L’Uomo Invisibile, recensione dell’horror con Elisabeth Moss
Elisabeth Moss è la protagonista di una nuova versione del classico horror che ha già dato vita a numerosi adattamenti per il cinema, e che nelle mani dell'autore di Saw diventa una metafora sulle relazioni violente.
di Matilde Capozio / 04.04.2020 Voto: 6/10
L'uomo invisibile si apre con la fuga, in piena notte, di Cecilia Kass (Elisabeth Moss), una donna che scappa da un'enorme villa affacciata sul mare e soprattutto da un uomo (Oliver Jackson-Cohen), che scopriamo essere Adrian Griffin, il suo compagno violento e manipolatore. Cecilia trova rifugio a casa di amici e qualche giorno dopo riceve la notizia dell'apparente suicidio di Adrian; ben presto però la donna comincia a notare alcuni fenomeni inspiegabili e inquietanti accanto a sé e ad avere la sensazione di non essersi liberata del tutto di lui.
L'uomo invisibile è una delle figure classiche del cinema (e della letteratura) horror, a partire dal romanzo di H.G.Wells pubblicato nel 1897 che ha dato vita a una celebre trasposizione cinematografica nel 1933, seguita da diversi adattamenti più o meno ufficiali (tra gli ultimi L'uomo senza ombra con Kevin Bacon).

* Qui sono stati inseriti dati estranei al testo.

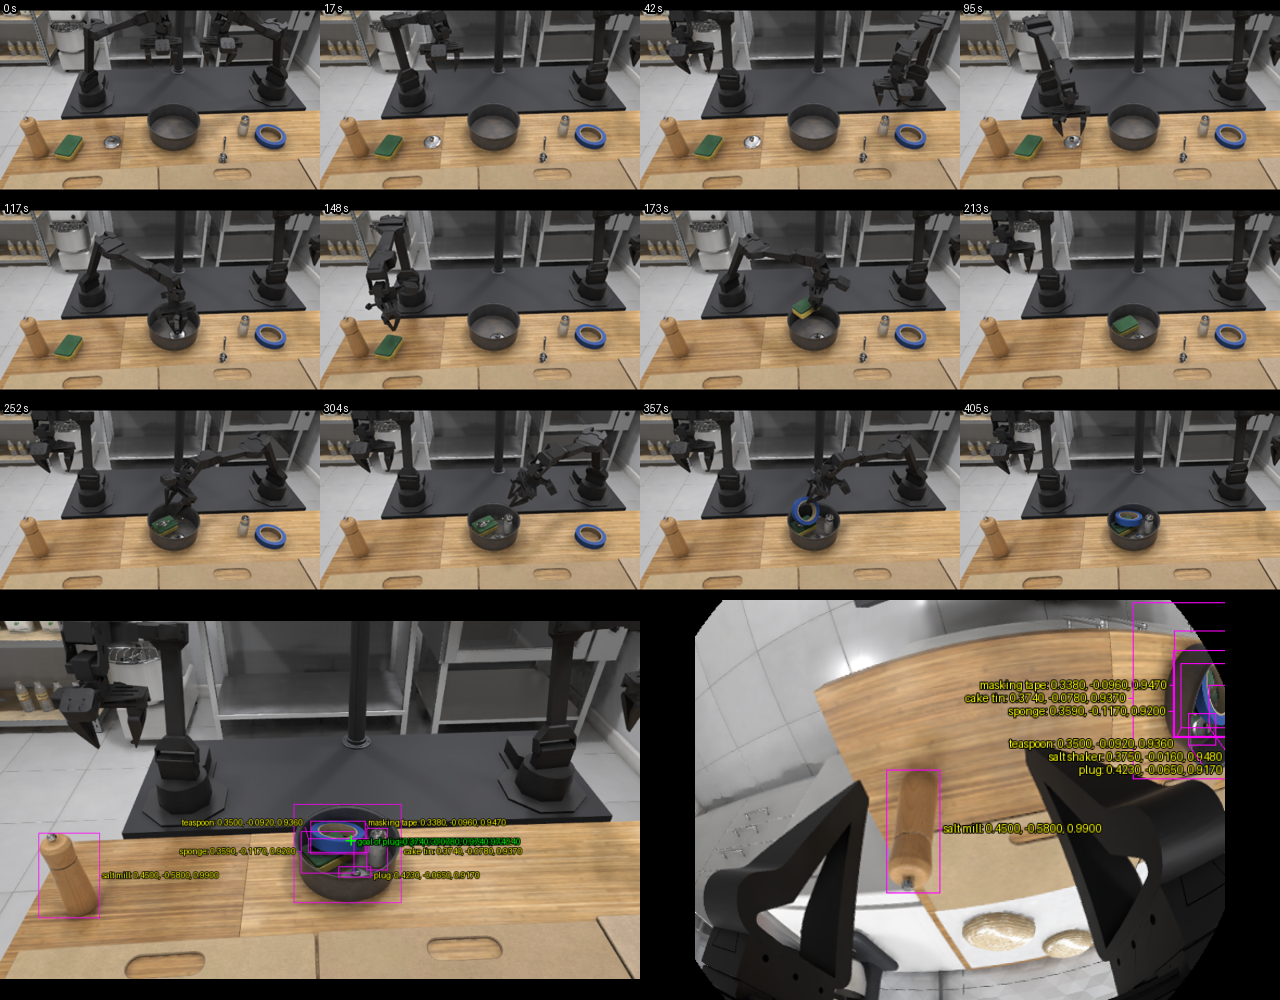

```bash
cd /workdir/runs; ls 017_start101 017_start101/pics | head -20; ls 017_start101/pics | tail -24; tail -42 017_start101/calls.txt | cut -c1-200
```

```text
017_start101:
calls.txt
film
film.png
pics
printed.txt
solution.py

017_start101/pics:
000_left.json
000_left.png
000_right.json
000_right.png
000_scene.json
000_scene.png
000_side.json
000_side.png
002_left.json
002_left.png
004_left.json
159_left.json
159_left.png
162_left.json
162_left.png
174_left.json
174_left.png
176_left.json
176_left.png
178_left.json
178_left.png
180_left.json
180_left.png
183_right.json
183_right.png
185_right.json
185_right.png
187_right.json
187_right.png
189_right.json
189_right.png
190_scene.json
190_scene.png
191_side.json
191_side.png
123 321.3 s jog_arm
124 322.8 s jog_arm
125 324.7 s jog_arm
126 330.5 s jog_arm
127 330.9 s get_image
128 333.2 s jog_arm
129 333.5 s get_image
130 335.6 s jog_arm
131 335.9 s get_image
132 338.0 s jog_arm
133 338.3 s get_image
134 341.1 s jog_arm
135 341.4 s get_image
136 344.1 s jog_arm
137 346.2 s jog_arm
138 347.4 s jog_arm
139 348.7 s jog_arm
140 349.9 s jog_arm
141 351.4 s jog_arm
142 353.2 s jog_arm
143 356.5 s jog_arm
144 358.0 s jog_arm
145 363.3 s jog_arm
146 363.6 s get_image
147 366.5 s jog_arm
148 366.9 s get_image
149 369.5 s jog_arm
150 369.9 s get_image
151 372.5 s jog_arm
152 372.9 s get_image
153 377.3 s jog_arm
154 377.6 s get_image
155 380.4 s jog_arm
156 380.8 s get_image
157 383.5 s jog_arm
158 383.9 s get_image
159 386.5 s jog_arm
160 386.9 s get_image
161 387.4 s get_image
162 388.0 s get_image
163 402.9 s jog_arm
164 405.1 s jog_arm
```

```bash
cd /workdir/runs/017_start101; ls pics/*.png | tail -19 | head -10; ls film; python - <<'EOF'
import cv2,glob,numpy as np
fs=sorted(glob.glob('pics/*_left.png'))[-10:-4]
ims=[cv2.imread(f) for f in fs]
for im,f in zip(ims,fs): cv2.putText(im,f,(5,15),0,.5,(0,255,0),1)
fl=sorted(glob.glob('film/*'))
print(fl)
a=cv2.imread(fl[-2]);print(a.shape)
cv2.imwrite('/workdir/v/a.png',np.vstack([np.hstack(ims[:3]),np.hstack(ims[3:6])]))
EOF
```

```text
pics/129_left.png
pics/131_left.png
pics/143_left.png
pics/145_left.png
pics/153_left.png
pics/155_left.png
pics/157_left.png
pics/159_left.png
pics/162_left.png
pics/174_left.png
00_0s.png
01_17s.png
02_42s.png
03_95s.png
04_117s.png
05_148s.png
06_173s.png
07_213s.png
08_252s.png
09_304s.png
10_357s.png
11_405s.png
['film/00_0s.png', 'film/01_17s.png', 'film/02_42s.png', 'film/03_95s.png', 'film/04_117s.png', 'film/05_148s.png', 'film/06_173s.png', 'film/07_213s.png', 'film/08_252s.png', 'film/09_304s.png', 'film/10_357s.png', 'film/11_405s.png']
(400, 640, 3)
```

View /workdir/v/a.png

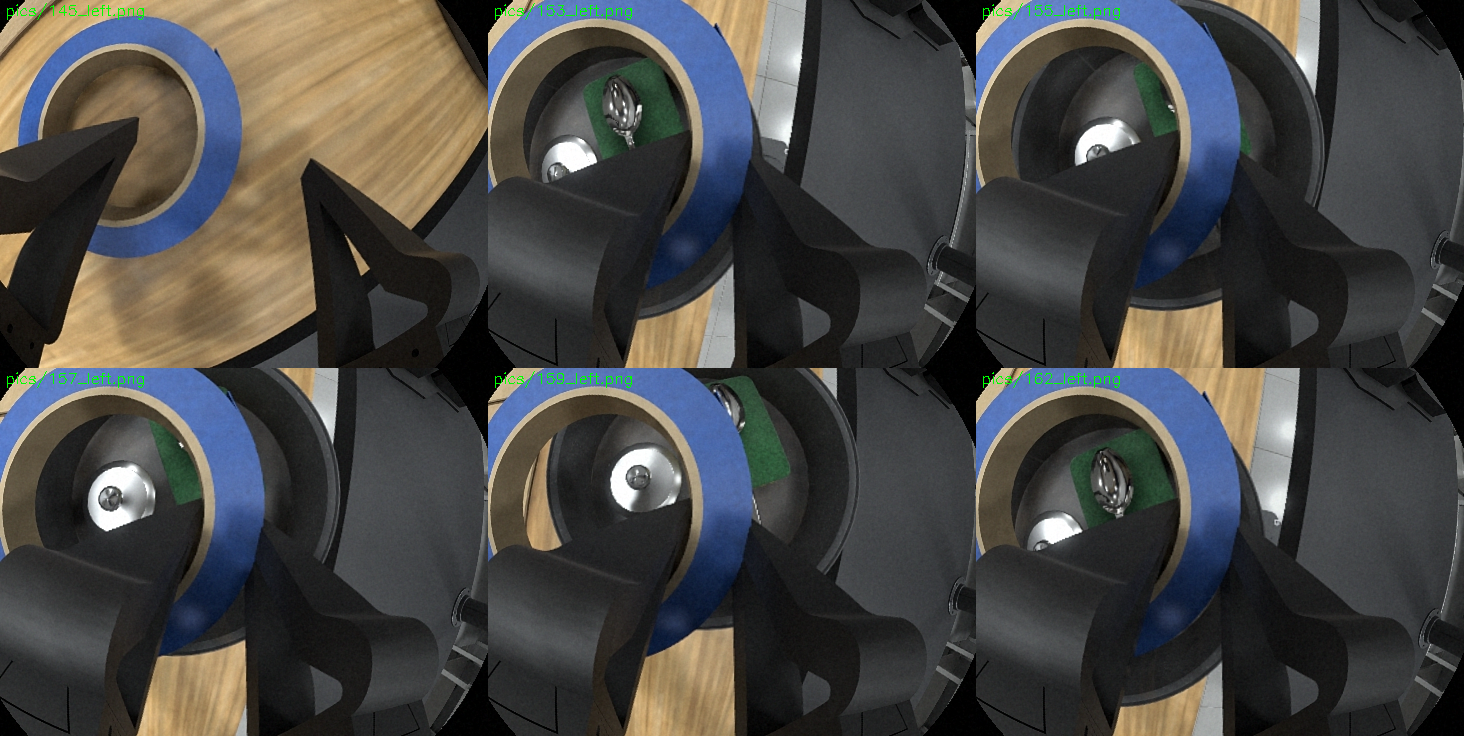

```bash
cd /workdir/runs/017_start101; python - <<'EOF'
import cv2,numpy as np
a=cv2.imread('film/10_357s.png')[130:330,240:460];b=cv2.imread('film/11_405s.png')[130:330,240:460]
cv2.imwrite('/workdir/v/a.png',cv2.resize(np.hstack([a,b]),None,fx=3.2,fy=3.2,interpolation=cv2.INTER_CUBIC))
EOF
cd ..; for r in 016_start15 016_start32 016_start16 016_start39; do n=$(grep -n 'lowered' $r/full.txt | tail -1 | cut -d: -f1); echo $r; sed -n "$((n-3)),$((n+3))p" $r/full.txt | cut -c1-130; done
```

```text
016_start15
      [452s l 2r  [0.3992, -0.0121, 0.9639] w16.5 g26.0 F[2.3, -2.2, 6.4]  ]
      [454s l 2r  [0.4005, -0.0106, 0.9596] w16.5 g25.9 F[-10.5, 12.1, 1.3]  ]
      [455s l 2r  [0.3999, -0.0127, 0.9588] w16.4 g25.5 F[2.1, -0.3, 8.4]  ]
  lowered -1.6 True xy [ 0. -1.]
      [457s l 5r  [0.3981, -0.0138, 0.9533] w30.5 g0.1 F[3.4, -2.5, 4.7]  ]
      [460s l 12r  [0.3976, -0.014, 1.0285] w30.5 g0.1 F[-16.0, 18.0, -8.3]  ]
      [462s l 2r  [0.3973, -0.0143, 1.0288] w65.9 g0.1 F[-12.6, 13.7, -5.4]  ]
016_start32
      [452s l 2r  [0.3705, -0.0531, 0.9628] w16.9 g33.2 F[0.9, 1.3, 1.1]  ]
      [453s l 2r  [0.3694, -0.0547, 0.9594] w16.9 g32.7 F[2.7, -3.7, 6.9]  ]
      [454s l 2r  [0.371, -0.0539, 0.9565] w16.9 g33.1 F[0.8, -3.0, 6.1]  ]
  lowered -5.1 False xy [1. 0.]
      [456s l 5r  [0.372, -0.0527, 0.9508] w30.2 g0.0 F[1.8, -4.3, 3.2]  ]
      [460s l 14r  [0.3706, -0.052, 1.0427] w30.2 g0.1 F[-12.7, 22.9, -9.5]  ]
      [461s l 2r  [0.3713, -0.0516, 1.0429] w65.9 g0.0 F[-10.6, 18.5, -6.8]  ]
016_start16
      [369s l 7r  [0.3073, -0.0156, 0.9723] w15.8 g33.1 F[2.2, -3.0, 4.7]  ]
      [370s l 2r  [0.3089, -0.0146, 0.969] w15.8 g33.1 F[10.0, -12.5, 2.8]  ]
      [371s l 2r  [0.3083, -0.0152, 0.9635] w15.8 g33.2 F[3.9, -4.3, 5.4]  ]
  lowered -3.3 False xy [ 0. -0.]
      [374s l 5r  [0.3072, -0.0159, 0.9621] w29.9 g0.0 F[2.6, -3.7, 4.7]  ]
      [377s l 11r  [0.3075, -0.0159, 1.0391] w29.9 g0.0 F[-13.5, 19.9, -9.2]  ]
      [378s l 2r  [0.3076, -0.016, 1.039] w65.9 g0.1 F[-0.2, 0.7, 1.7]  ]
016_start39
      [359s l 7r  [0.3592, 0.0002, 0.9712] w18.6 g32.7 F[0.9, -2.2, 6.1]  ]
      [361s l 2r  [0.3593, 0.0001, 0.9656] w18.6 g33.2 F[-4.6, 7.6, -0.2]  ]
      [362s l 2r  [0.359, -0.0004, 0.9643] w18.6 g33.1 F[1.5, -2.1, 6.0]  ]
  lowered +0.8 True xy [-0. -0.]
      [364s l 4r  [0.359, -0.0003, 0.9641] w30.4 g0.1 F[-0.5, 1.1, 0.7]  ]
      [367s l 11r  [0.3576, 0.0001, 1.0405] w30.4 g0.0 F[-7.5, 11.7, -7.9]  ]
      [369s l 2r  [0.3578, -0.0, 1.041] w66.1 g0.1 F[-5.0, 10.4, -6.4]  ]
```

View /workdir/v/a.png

Dietro questa nuova versione c'è la Blumhouse Productions, specializzata in horror a basso costo che anche qui impiega un budget modesto per quella che, ciononostante, è stata lanciata come una delle opere più attese di questo inizio anno (uscita da noi direttamente a noleggio in streaming a causa della chiusura delle sale cinematografiche).

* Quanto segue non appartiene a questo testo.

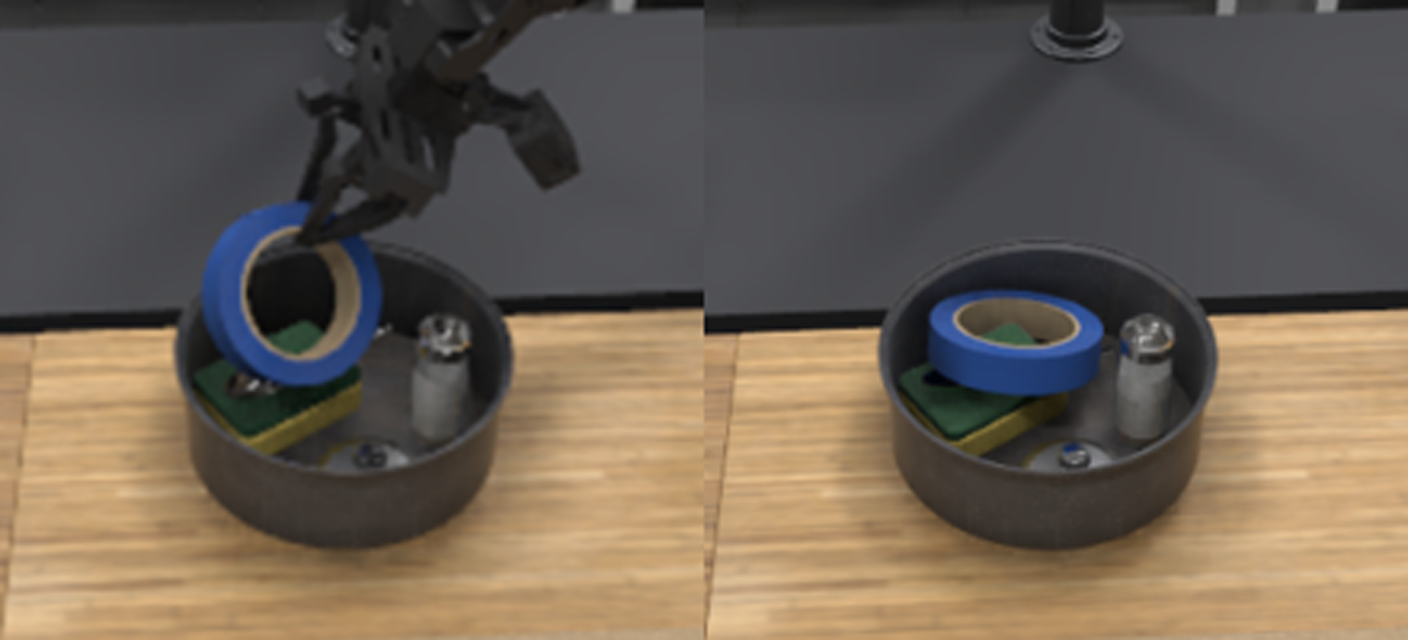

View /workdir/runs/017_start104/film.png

Il film, scritto e diretto da Leigh Whannell (un esperto del genere, essendo autore di Saw e Insidious) si ispira molto liberamente al racconto originario, ponendo al centro della scena il personaggio femminile e l'uomo invisibile come antagonista, con l'intento di attualizzare la storia che va oltre la semplice ambientazione nel presente: la vicenda di Cecilia diventa infatti metafora delle donne in fuga da una relazione abusiva con uomini violenti, spinte a rinunciare tanto al rapporto con familiari e amici quanto alla propria carriera, con il conseguente strascico di traumi, paure e sensi di colpa, oltre alla difficoltà di chiedere aiuto ed essere ritenute attendibili.

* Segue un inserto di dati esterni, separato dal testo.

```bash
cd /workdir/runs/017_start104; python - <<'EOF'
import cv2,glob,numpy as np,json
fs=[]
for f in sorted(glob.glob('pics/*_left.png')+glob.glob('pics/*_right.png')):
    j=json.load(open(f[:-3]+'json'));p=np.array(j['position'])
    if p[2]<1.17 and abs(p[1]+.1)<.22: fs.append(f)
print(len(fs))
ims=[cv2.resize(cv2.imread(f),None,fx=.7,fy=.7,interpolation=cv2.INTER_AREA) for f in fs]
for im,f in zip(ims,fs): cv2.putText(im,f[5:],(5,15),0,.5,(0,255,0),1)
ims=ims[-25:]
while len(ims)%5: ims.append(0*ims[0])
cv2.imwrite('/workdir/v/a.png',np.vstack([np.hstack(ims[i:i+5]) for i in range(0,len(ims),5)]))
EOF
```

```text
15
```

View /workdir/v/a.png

A livello cinematografico, il film sfrutta le potenzialità offerte dal personaggio, nel modo di inquadrare spazi e oggetti, con la cinepresa diventa l'occhio invisibile che spia la protagonista inconsapevole, e anche la versione "corporea" dell'uomo è mutata rispetto ai primi film: non più bende e cappello ma una più futuristica tutina che ricorda quella dei supereroi. Dopo un inizio in cui viene lasciata montare la suspense e svelare lentamente il pericolo, nell'ultima parte il film diventa piuttosto un thriller d'azione, con inseguimenti, sparatorie, tutto il repertorio del genere.
Affidandosi a un'interprete drammatica affermata come Elisabeth Moss (protagonista in tv di The Handmaid's Tale), lontano dall'ironia e dal gusto anche un po' camp che contraddistingueva molti dei classici del genere horror, la storia si concentra quindi sul punto di vista della protagonista, lasciando da parte l'aspetto scientifico e anche un vero e proprio approfondimento psicologico degli altri personaggi.
Il film di Whannell è dunque una variante sul tema che offre spunti inediti e originali inseriti in un contesto più convenzionale e diretto a un vasto pubblico, un esperimento interessante dove non tutti gli elementi funzionano allo stesso modo.